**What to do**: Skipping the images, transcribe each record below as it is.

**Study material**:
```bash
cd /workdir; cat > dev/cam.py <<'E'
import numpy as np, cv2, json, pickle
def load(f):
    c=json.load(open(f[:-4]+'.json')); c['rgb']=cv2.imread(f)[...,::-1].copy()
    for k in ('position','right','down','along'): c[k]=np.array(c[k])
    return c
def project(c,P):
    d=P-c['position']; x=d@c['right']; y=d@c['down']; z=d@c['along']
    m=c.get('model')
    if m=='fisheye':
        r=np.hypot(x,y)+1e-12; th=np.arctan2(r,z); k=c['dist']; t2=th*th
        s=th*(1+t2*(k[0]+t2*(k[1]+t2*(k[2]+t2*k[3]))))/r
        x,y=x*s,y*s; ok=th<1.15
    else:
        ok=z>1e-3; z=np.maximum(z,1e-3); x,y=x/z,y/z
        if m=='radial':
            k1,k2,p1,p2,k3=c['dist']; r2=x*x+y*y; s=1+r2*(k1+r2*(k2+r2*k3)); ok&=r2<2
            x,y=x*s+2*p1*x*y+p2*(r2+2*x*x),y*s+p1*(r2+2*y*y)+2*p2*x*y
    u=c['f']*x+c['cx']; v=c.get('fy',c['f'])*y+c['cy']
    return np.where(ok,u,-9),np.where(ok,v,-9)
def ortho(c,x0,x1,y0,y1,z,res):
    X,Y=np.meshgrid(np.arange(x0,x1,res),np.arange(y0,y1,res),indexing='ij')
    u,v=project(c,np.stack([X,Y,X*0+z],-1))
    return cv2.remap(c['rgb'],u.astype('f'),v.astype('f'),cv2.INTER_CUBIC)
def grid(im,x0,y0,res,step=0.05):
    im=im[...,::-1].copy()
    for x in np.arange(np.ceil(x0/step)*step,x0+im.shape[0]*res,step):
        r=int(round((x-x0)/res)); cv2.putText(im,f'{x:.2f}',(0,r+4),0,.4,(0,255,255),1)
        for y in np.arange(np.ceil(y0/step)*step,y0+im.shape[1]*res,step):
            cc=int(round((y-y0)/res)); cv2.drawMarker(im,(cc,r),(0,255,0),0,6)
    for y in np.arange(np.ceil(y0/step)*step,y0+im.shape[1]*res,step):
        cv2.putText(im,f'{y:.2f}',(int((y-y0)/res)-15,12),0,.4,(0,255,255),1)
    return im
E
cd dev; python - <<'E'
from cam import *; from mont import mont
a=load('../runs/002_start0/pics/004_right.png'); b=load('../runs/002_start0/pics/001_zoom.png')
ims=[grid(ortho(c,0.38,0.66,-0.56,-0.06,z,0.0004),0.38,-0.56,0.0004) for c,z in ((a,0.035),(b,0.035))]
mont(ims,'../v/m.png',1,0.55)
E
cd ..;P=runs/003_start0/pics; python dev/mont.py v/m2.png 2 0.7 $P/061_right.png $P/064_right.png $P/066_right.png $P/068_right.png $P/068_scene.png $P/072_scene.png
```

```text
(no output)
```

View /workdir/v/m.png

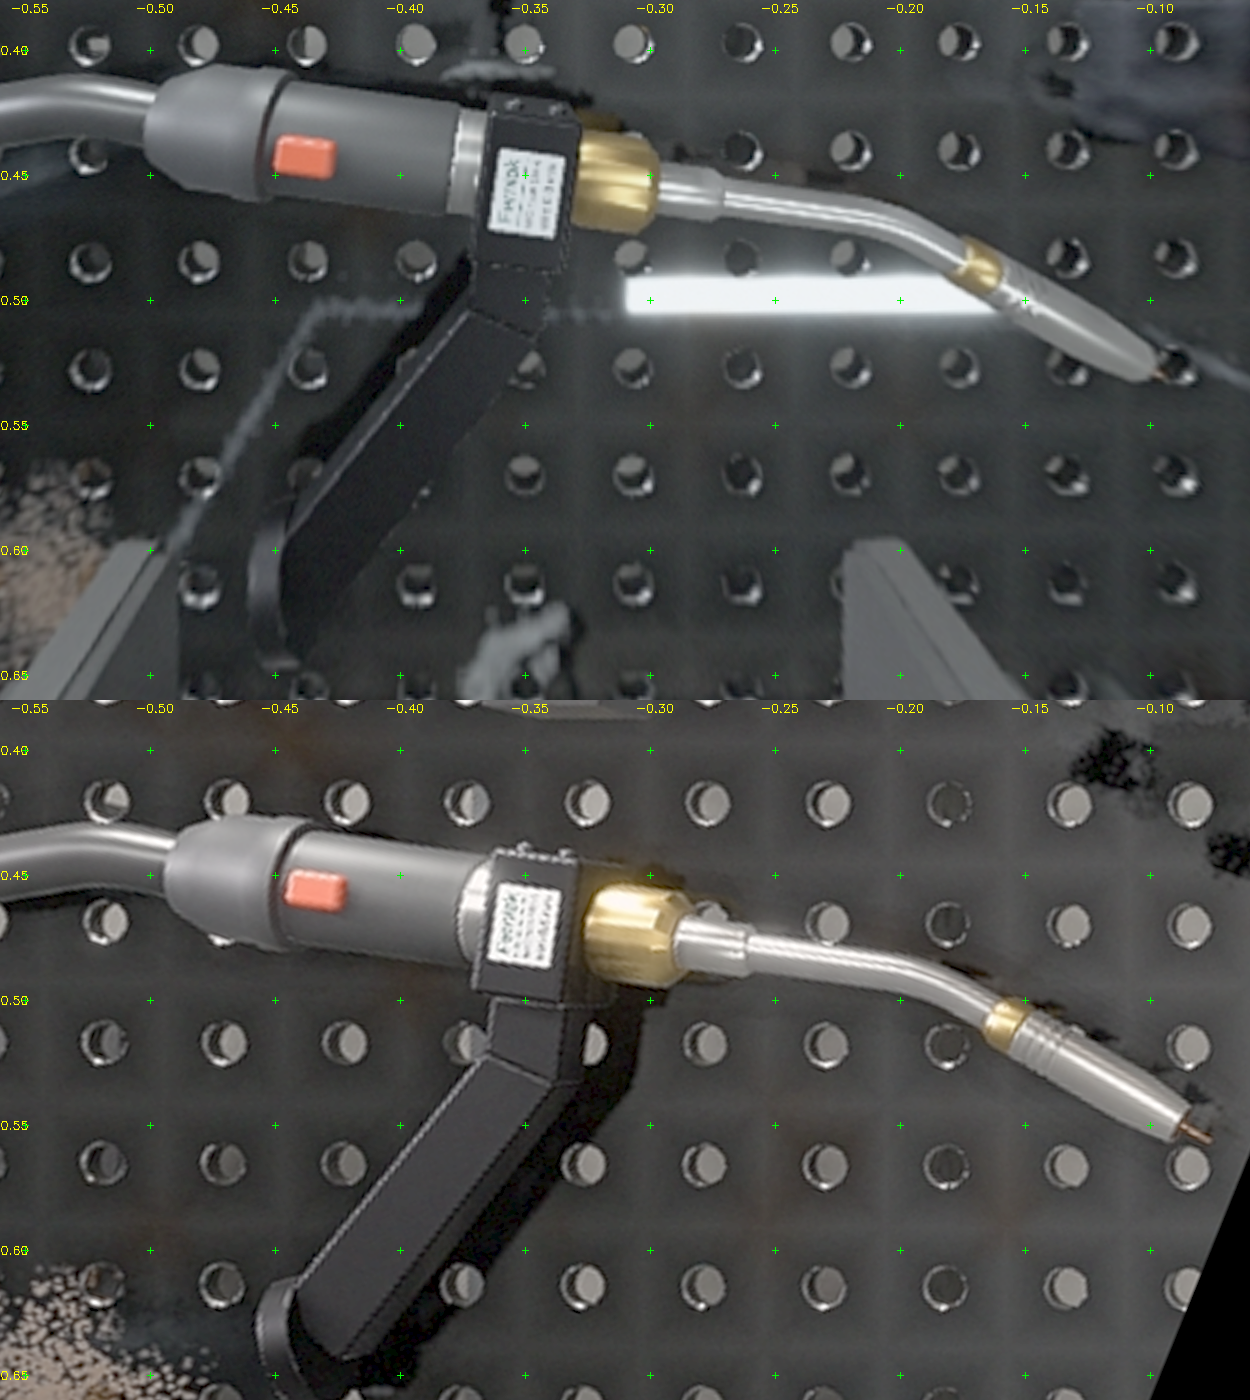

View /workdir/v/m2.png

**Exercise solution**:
```bash
cd /workdir; cat > dev/cam.py <<'E'
import numpy as np, cv2, json, pickle
def load(f):
    c=json.load(open(f[:-4]+'.json')); c['rgb']=cv2.imread(f)[...,::-1].copy()
    for k in ('position','right','down','along'): c[k]=np.array(c[k])
    return c
def project(c,P):
    d=P-c['position']; x=d@c['right']; y=d@c['down']; z=d@c['along']
    m=c.get('model')
    if m=='fisheye':
        r=np.hypot(x,y)+1e-12; th=np.arctan2(r,z); k=c['dist']; t2=th*th
        s=th*(1+t2*(k[0]+t2*(k[1]+t2*(k[2]+t2*k[3]))))/r
        x,y=x*s,y*s; ok=th<1.15
    else:
        ok=z>1e-3; z=np.maximum(z,1e-3); x,y=x/z,y/z
        if m=='radial':
            k1,k2,p1,p2,k3=c['dist']; r2=x*x+y*y; s=1+r2*(k1+r2*(k2+r2*k3)); ok&=r2<2
            x,y=x*s+2*p1*x*y+p2*(r2+2*x*x),y*s+p1*(r2+2*y*y)+2*p2*x*y
    u=c['f']*x+c['cx']; v=c.get('fy',c['f'])*y+c['cy']
    return np.where(ok,u,-9),np.where(ok,v,-9)
def ortho(c,x0,x1,y0,y1,z,res):
    X,Y=np.meshgrid(np.arange(x0,x1,res),np.arange(y0,y1,res),indexing='ij')
    u,v=project(c,np.stack([X,Y,X*0+z],-1))
    return cv2.remap(c['rgb'],u.astype('f'),v.astype('f'),cv2.INTER_CUBIC)
def grid(im,x0,y0,res,step=0.05):
    im=im[...,::-1].copy()
    for x in np.arange(np.ceil(x0/step)*step,x0+im.shape[0]*res,step):
        r=int(round((x-x0)/res)); cv2.putText(im,f'{x:.2f}',(0,r+4),0,.4,(0,255,255),1)
        for y in np.arange(np.ceil(y0/step)*step,y0+im.shape[1]*res,step):
            cc=int(round((y-y0)/res)); cv2.drawMarker(im,(cc,r),(0,255,0),0,6)
    for y in np.arange(np.ceil(y0/step)*step,y0+im.shape[1]*res,step):
        cv2.putText(im,f'{y:.2f}',(int((y-y0)/res)-15,12),0,.4,(0,255,255),1)
    return im
E
cd dev; python - <<'E'
from cam import *; from mont import mont
a=load('../runs/002_start0/pics/004_right.png'); b=load('../runs/002_start0/pics/001_zoom.png')
ims=[grid(ortho(c,0.38,0.66,-0.56,-0.06,z,0.0004),0.38,-0.56,0.0004) for c,z in ((a,0.035),(b,0.035))]
mont(ims,'../v/m.png',1,0.55)
E
cd ..;P=runs/003_start0/pics; python dev/mont.py v/m2.png 2 0.7 $P/061_right.png $P/064_right.png $P/066_right.png $P/068_right.png $P/068_scene.png $P/072_scene.png
```

```text
(no output)
```

View /workdir/v/m.png


View /workdir/v/m2.png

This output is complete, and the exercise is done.